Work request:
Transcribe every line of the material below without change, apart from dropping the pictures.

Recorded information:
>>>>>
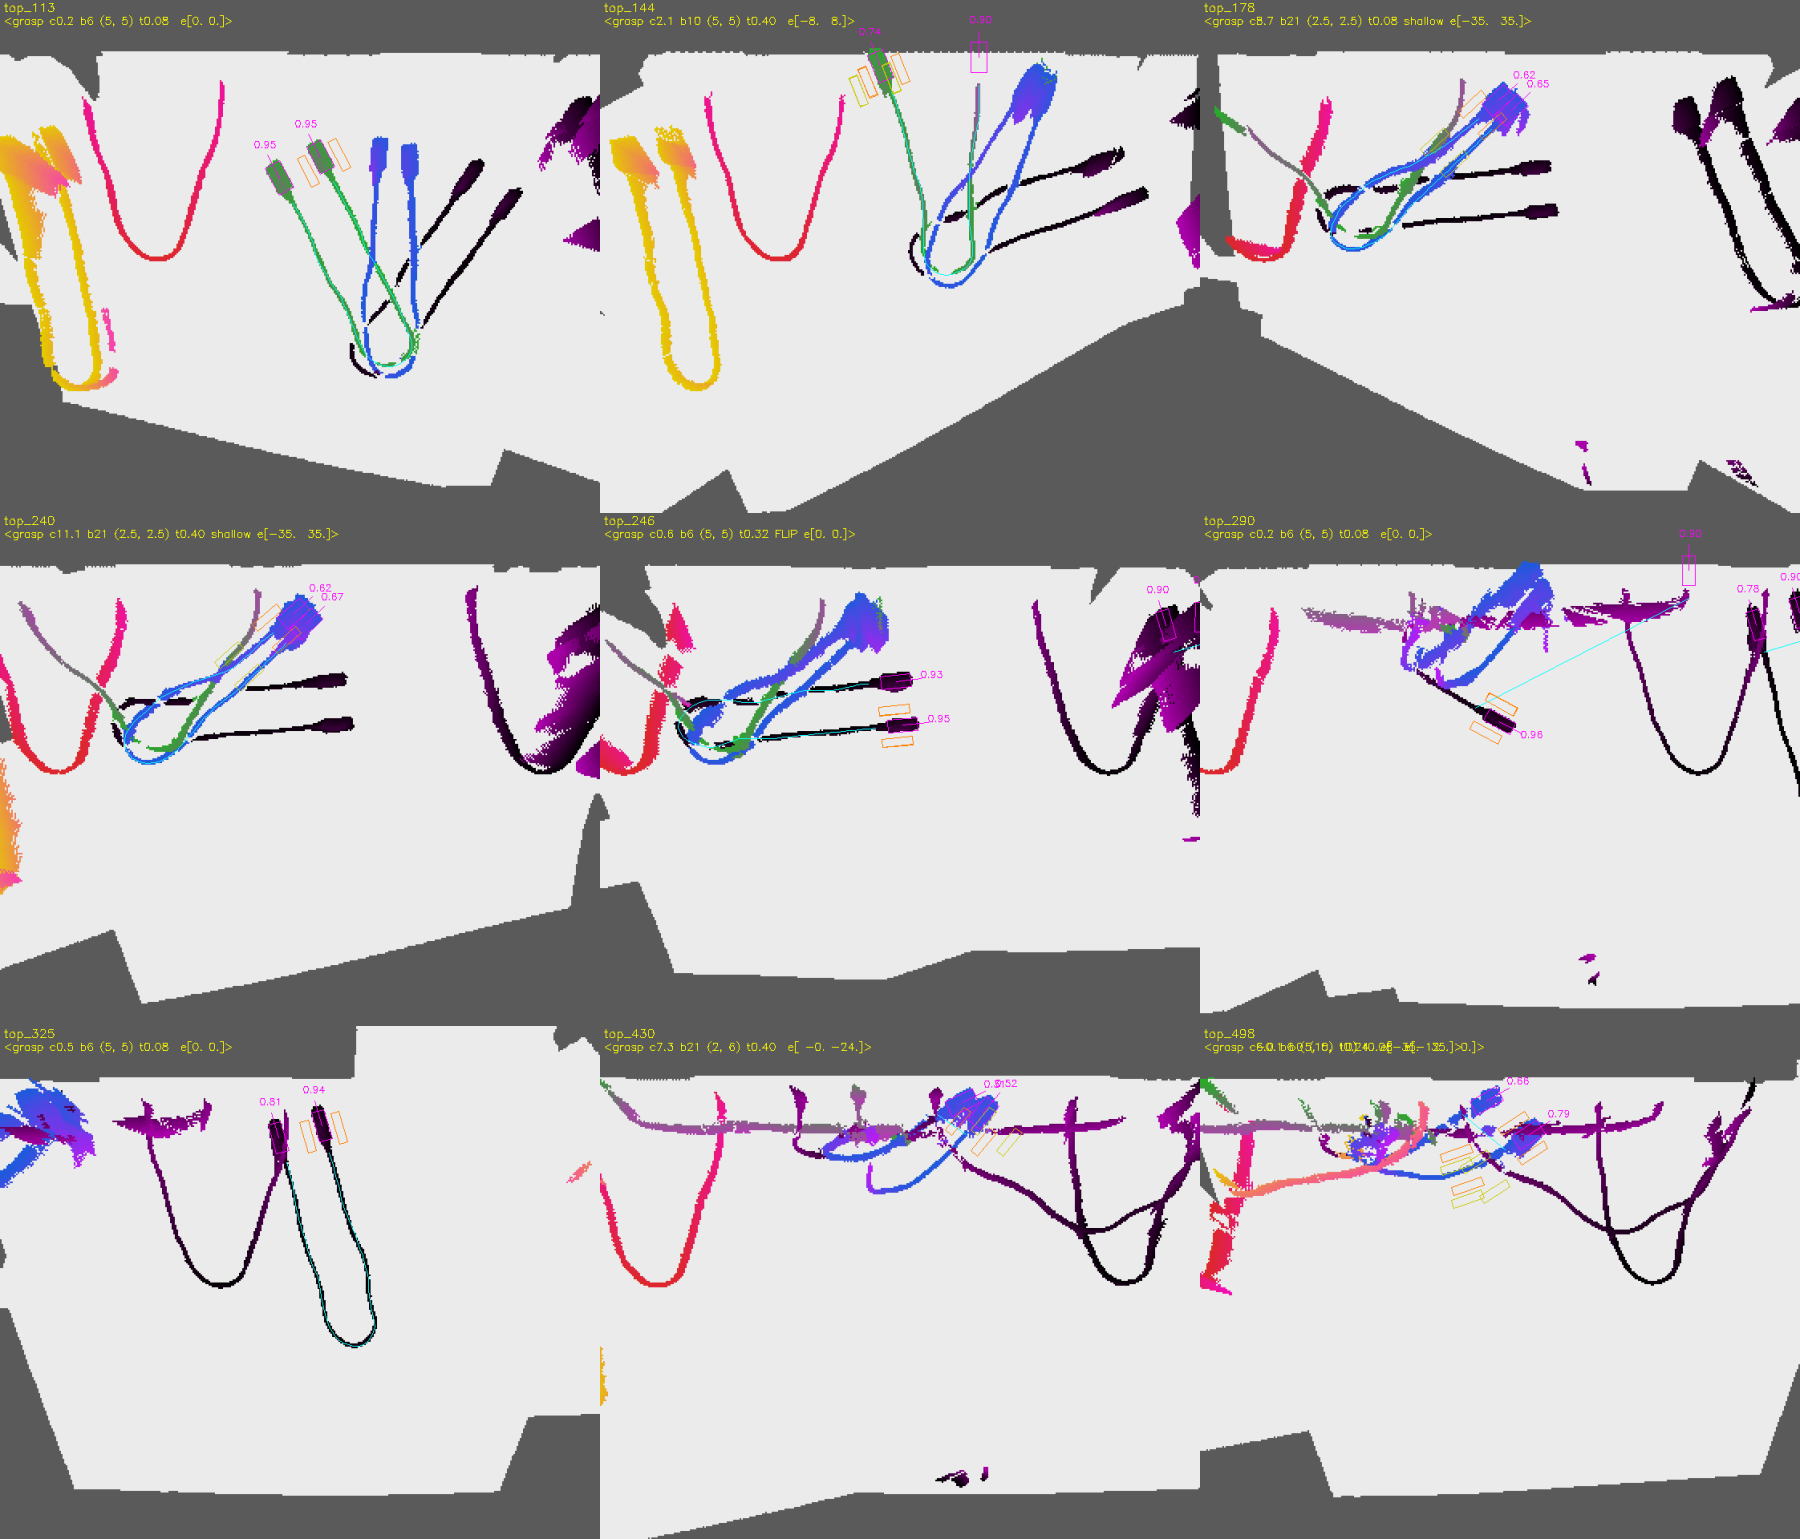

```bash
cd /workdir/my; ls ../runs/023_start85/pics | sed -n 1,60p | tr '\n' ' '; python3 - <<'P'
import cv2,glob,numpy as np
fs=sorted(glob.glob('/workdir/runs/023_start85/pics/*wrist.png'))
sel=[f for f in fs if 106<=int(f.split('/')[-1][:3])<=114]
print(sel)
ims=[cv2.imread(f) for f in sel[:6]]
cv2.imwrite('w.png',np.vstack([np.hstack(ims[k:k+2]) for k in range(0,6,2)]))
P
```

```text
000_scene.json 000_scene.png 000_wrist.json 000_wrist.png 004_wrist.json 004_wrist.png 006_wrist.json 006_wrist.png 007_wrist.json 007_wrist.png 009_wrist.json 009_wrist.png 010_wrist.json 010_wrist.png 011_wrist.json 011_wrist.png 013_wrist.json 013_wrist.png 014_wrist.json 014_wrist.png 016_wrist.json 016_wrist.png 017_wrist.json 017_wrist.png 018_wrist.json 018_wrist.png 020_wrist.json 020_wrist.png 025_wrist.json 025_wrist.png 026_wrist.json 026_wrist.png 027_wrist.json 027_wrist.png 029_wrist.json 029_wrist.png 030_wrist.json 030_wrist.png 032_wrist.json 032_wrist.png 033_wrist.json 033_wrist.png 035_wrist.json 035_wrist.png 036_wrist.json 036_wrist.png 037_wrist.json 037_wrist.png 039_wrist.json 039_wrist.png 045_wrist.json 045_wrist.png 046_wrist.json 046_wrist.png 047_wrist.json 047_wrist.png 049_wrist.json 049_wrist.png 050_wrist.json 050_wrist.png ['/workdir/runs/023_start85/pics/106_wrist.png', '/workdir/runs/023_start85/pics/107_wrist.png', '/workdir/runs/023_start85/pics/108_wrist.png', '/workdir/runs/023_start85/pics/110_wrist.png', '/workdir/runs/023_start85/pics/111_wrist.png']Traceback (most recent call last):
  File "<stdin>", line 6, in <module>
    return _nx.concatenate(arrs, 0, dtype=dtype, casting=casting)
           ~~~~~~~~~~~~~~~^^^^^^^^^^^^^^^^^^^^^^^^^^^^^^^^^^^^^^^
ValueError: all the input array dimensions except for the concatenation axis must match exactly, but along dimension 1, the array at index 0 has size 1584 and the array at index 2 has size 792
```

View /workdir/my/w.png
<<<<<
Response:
```bash
cd /workdir/my; ls ../runs/023_start85/pics | sed -n 1,60p | tr '\n' ' '; python3 - <<'P'
import cv2,glob,numpy as np
fs=sorted(glob.glob('/workdir/runs/023_start85/pics/*wrist.png'))
sel=[f for f in fs if 106<=int(f.split('/')[-1][:3])<=114]
print(sel)
ims=[cv2.imread(f) for f in sel[:6]]
cv2.imwrite('w.png',np.vstack([np.hstack(ims[k:k+2]) for k in range(0,6,2)]))
P
```

```text
000_scene.json 000_scene.png 000_wrist.json 000_wrist.png 004_wrist.json 004_wrist.png 006_wrist.json 006_wrist.png 007_wrist.json 007_wrist.png 009_wrist.json 009_wrist.png 010_wrist.json 010_wrist.png 011_wrist.json 011_wrist.png 013_wrist.json 013_wrist.png 014_wrist.json 014_wrist.png 016_wrist.json 016_wrist.png 017_wrist.json 017_wrist.png 018_wrist.json 018_wrist.png 020_wrist.json 020_wrist.png 025_wrist.json 025_wrist.png 026_wrist.json 026_wrist.png 027_wrist.json 027_wrist.png 029_wrist.json 029_wrist.png 030_wrist.json 030_wrist.png 032_wrist.json 032_wrist.png 033_wrist.json 033_wrist.png 035_wrist.json 035_wrist.png 036_wrist.json 036_wrist.png 037_wrist.json 037_wrist.png 039_wrist.json 039_wrist.png 045_wrist.json 045_wrist.png 046_wrist.json 046_wrist.png 047_wrist.json 047_wrist.png 049_wrist.json 049_wrist.png 050_wrist.json 050_wrist.png ['/workdir/runs/023_start85/pics/106_wrist.png', '/workdir/runs/023_start85/pics/107_wrist.png', '/workdir/runs/023_start85/pics/108_wrist.png', '/workdir/runs/023_start85/pics/110_wrist.png', '/workdir/runs/023_start85/pics/111_wrist.png']Traceback (most recent call last):
  File "<stdin>", line 6, in <module>
    return _nx.concatenate(arrs, 0, dtype=dtype, casting=casting)
           ~~~~~~~~~~~~~~~^^^^^^^^^^^^^^^^^^^^^^^^^^^^^^^^^^^^^^^
ValueError: all the input array dimensions except for the concatenation axis must match exactly, but along dimension 1, the array at index 0 has size 1584 and the array at index 2 has size 792
```

View /workdir/my/w.png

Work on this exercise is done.